In fact, given the ridiculous bailouts I’ve seen for financial institutions and manufacturers in my short lifetime, main street is more deserving of relief this time around than anyone. But America cannot allow the promise of a few four-figure checks to blind them to the fact that this bill is not the relief they want or need.
With one swoop of the executive pen, the CARES Act just cost U.S. taxpayers nearly 10 percent of the current national debt.
Does it provide roughly $850 billion for small business and distressed companies, $250 billion for unemployment benefits and another $250 billion for the direct cash payments to American families?

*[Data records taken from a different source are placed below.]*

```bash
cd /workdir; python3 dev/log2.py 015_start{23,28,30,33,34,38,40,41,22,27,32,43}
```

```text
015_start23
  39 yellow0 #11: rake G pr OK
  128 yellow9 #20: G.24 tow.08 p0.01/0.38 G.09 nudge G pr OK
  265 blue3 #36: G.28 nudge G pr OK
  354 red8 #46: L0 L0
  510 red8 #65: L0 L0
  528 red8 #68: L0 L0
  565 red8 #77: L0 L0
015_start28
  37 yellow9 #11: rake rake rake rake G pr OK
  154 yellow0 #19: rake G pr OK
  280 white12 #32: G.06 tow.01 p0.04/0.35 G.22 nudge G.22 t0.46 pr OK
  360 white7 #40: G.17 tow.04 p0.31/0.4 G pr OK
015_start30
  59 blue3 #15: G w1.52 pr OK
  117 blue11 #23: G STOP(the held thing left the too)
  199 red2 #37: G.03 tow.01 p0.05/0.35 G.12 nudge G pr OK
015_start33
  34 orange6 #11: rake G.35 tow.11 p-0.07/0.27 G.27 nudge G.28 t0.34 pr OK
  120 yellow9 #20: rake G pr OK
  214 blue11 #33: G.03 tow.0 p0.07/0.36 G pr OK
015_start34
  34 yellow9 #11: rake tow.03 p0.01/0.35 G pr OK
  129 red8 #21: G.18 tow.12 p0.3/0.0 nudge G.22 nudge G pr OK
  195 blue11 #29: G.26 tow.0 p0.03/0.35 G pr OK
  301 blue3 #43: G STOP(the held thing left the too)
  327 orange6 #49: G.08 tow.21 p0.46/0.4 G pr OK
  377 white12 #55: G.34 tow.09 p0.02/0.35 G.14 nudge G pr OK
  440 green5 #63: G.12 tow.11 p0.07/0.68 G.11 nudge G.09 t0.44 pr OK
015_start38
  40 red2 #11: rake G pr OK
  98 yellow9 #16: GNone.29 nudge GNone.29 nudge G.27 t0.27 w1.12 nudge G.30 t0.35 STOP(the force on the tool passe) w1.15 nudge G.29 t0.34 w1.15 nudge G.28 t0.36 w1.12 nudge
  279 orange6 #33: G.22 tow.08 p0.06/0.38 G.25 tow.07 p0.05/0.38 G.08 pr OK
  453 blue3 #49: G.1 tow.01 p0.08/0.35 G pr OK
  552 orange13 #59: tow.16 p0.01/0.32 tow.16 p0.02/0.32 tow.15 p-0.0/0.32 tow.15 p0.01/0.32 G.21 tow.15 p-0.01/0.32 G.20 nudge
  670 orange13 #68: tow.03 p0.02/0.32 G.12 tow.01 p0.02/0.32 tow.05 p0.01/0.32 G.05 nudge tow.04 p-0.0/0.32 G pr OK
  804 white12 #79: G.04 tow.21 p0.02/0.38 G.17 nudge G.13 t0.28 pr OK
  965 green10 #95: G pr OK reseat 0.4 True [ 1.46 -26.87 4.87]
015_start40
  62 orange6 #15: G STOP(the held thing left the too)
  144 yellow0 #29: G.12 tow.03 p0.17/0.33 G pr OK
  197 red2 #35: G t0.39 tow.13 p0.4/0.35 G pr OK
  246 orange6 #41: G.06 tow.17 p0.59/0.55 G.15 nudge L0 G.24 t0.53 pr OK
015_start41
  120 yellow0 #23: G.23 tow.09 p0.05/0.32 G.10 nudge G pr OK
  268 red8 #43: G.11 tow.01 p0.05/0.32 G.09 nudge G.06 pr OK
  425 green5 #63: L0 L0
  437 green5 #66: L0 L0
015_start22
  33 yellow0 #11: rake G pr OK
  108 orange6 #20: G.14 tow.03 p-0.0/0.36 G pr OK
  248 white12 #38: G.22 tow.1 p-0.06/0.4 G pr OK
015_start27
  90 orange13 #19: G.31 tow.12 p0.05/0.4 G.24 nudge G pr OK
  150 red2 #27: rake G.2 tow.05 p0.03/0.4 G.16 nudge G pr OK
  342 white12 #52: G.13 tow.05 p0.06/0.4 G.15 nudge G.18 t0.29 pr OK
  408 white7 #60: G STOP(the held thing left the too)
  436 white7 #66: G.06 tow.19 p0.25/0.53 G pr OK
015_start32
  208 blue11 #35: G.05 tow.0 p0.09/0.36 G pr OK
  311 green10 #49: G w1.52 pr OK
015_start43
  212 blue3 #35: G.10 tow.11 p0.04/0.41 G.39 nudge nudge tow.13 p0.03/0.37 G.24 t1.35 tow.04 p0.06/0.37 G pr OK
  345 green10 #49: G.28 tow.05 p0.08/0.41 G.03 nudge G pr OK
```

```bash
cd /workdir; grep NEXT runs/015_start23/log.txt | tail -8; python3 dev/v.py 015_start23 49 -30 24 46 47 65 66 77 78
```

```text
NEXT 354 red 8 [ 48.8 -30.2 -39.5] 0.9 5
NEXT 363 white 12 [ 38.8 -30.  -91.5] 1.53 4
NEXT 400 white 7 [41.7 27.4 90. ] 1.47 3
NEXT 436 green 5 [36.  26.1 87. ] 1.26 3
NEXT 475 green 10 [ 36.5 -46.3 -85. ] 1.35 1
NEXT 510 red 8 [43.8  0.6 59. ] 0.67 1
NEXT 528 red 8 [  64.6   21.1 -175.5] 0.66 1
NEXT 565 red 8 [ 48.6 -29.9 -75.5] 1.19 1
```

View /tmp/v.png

It certainly does — and those are all provisions most people can get behind wholeheartedly.
But when legislation gets unanimous passage in a split Congress in Washington, D.C., and the American people never get to see it, you can bet top dollar that bill is a win for one party only: the political establishment.
Unsurprisingly, that is exactly what this bill is. Pork-rolled with more earmarks than we have even begun to find out, the CARES Act allocates hundreds of millions of dollars across institutions such as the John F. Kennedy Center for the Performing Arts, the National Endowments for the Arts and Humanities, National Public Radio and the Election Assistance Commission, according to Forbes.

And if this kind of chaotic emergency spending is somehow considered patriotic or “American” in any way whatsoever, stick a fork in this country. It’s done.